The foregoing presents a risk but also an opportunity to acquire assets at discounts to net asset value per share, which increases the investor's yield compared to a bond mutual fund selling at net asset value, and the yield increases as the discount expands, just like buying a bond at a discount to its par value.

The problem is that the discount can continue to widen after purchase which is then made worse by a concomitant diminution in net asset value per share. Leverage aids to the losses as the assets bought with borrowed money decline in price.

Leverage adds potential risks and benefits.
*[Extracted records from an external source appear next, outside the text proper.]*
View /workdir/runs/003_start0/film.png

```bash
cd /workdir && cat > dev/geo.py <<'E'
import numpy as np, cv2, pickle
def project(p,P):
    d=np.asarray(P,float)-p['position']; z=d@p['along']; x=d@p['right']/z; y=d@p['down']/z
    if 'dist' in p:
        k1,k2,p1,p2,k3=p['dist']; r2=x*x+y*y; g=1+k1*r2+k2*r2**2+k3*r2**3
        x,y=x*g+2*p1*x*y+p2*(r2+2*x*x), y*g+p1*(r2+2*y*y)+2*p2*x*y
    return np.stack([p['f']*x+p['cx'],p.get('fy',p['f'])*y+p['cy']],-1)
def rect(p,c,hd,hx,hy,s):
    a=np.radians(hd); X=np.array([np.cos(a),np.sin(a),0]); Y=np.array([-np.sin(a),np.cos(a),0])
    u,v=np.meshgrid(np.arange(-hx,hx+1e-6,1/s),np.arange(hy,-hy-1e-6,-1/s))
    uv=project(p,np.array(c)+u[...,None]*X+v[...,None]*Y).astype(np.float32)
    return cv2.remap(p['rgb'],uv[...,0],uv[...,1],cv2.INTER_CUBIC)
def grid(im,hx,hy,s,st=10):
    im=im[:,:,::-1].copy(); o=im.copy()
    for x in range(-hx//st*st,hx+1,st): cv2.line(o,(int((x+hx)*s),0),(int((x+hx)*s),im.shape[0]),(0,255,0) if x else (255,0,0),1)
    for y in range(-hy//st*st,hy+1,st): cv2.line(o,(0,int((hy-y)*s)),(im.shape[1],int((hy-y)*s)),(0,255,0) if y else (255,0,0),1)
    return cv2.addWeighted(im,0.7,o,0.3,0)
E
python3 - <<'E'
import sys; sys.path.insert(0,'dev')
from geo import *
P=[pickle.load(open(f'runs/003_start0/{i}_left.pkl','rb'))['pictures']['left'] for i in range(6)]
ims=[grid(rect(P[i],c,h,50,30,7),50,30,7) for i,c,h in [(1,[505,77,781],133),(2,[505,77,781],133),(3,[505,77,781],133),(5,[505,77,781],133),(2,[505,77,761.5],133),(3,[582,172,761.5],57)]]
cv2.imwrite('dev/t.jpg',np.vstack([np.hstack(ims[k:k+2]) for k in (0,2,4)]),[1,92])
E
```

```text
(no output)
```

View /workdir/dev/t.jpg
The benefits are a higher yield due to the spread between the short term borrowing cost and the higher yield paid by the bonds purchased with those borrowed funds and more of a net asset per share gain when the assets purchased with borrowed funds are increasing in value which has not been the case recently of course.

The interest rate risk exists but is mitigate to some degree by the duration. Credit risk always exists for this fund, but is not as pronounced as a pure junk bond fund given the weighting in investment grade securities.

Last Friday's Close: BTZ: $12.70 -0.10 (-0.78%)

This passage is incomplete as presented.